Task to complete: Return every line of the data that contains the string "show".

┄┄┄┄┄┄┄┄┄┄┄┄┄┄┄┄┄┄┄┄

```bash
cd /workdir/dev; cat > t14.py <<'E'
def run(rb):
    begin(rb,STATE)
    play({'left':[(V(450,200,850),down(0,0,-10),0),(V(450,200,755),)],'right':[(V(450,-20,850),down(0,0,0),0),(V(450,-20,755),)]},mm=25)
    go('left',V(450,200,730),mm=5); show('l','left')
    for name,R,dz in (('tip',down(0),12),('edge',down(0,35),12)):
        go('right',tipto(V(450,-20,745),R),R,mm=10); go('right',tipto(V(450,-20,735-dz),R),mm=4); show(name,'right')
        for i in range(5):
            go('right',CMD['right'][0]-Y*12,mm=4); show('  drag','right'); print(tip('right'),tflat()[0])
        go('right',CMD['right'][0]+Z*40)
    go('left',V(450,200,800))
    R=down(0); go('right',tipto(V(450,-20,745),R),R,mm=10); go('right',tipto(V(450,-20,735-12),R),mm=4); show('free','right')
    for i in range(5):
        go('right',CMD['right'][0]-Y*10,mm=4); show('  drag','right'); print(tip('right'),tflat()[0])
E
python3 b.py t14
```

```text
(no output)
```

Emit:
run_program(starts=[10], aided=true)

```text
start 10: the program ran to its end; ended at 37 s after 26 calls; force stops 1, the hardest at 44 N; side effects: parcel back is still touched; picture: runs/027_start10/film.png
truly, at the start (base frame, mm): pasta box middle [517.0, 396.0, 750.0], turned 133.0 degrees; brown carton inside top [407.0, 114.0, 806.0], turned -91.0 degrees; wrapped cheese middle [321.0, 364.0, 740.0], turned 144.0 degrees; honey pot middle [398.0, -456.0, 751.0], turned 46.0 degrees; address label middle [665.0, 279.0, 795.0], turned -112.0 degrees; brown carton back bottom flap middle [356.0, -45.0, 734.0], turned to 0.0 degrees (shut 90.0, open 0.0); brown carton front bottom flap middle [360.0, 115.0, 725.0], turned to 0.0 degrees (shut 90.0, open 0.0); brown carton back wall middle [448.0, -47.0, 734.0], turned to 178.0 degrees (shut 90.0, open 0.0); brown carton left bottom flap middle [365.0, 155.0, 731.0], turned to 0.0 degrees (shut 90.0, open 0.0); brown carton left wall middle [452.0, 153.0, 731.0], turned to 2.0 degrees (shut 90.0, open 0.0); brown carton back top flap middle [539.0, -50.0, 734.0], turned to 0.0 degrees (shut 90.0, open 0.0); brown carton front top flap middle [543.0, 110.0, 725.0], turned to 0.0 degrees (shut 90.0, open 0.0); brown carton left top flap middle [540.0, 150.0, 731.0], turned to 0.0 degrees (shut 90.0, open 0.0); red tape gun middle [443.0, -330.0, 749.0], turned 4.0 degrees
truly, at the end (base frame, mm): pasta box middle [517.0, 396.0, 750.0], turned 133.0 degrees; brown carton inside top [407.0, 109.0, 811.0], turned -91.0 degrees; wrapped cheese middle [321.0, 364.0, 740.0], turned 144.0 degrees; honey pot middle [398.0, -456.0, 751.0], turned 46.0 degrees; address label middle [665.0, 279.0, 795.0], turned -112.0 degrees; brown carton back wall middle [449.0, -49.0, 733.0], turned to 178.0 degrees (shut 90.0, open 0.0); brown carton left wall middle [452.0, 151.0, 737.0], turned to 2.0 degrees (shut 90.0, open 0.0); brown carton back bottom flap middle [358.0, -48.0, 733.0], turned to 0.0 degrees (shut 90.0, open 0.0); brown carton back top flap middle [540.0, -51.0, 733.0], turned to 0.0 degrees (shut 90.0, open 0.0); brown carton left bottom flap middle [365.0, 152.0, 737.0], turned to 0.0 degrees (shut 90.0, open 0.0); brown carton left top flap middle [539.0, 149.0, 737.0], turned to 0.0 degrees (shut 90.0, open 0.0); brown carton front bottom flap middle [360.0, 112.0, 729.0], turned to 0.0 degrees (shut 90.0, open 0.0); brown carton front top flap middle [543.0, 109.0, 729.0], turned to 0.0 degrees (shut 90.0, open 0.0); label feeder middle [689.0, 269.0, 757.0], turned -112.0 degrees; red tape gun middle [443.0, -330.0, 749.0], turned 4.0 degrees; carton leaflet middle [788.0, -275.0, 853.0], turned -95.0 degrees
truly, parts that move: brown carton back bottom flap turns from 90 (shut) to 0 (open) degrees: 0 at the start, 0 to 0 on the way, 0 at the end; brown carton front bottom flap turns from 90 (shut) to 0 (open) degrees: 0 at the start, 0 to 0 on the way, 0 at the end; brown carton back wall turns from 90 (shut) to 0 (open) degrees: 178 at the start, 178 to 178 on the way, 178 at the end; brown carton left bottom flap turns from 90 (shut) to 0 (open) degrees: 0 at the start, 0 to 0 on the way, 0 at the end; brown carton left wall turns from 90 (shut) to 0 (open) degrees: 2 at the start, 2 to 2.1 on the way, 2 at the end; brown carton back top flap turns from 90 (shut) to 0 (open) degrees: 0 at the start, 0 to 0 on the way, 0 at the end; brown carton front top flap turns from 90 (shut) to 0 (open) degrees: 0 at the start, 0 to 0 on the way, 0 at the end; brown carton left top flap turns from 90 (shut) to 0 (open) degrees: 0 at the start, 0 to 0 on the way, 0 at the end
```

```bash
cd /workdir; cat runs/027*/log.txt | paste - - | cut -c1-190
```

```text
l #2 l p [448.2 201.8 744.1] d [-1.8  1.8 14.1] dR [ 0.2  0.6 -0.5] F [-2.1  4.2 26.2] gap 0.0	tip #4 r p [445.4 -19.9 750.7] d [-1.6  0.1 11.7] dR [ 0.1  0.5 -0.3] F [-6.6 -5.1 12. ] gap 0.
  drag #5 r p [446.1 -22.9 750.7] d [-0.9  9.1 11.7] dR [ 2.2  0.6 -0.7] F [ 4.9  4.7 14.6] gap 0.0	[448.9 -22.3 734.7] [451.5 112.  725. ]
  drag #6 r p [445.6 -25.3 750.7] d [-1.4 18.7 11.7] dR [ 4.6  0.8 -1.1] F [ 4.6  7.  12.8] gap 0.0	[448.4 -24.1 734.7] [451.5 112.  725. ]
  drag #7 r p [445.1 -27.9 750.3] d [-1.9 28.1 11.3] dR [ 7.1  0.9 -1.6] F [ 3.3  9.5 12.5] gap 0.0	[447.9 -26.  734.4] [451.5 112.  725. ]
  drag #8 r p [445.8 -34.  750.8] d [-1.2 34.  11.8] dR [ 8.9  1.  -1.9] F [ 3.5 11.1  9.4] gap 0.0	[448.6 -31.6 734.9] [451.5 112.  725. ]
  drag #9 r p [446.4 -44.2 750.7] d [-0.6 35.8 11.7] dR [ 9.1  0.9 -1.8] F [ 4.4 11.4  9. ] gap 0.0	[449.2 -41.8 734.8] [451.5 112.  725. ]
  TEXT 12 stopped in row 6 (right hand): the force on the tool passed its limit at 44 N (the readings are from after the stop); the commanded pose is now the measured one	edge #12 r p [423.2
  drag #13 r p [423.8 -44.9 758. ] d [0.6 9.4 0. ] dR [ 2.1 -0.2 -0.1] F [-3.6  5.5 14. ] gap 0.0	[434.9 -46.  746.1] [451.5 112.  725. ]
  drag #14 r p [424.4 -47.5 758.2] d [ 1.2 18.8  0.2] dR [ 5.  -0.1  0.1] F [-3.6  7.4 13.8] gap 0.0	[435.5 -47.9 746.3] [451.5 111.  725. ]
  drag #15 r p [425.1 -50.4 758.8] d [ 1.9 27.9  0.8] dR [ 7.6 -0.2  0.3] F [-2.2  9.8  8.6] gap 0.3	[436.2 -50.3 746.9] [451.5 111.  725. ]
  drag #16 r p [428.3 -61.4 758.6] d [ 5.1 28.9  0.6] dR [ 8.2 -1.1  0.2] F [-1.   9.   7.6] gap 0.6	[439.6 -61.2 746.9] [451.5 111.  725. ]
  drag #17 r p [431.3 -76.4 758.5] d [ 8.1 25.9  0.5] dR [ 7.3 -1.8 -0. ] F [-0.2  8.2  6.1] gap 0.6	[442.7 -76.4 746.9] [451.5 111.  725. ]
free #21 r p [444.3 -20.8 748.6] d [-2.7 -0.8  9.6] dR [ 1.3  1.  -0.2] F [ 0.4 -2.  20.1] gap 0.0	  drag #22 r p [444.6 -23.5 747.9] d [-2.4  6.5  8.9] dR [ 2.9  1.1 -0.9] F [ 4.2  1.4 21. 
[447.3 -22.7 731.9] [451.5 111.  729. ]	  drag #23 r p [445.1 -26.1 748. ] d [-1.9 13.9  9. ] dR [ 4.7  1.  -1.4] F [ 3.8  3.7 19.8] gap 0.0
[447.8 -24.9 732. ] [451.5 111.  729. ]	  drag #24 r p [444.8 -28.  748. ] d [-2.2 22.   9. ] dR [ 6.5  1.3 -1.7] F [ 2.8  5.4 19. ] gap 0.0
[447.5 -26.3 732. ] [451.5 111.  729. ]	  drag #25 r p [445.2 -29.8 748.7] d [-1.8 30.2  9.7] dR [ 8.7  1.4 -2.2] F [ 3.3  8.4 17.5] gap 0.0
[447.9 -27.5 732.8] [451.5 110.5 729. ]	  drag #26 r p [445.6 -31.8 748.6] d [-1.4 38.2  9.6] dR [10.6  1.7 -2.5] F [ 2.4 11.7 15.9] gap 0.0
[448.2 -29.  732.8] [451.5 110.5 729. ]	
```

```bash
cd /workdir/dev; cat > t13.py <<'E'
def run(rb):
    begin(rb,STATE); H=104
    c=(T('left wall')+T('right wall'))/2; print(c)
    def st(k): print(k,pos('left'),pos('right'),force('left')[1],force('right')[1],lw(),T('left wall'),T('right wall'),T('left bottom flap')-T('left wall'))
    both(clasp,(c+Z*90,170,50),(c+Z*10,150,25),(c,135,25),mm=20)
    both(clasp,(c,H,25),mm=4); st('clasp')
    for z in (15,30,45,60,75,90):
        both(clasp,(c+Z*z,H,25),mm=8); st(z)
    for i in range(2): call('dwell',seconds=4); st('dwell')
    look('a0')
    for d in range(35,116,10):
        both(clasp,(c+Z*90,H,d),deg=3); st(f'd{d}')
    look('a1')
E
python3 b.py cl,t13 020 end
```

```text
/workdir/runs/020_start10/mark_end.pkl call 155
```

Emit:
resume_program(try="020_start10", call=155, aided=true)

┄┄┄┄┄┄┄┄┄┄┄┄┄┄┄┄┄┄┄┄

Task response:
    go('left',V(450,200,730),mm=5); show('l','left')
        go('right',tipto(V(450,-20,745),R),R,mm=10); go('right',tipto(V(450,-20,735-dz),R),mm=4); show(name,'right')
            go('right',CMD['right'][0]-Y*12,mm=4); show('  drag','right'); print(tip('right'),tflat()[0])
    R=down(0); go('right',tipto(V(450,-20,745),R),R,mm=10); go('right',tipto(V(450,-20,735-12),R),mm=4); show('free','right')
        go('right',CMD['right'][0]-Y*10,mm=4); show('  drag','right'); print(tip('right'),tflat()[0])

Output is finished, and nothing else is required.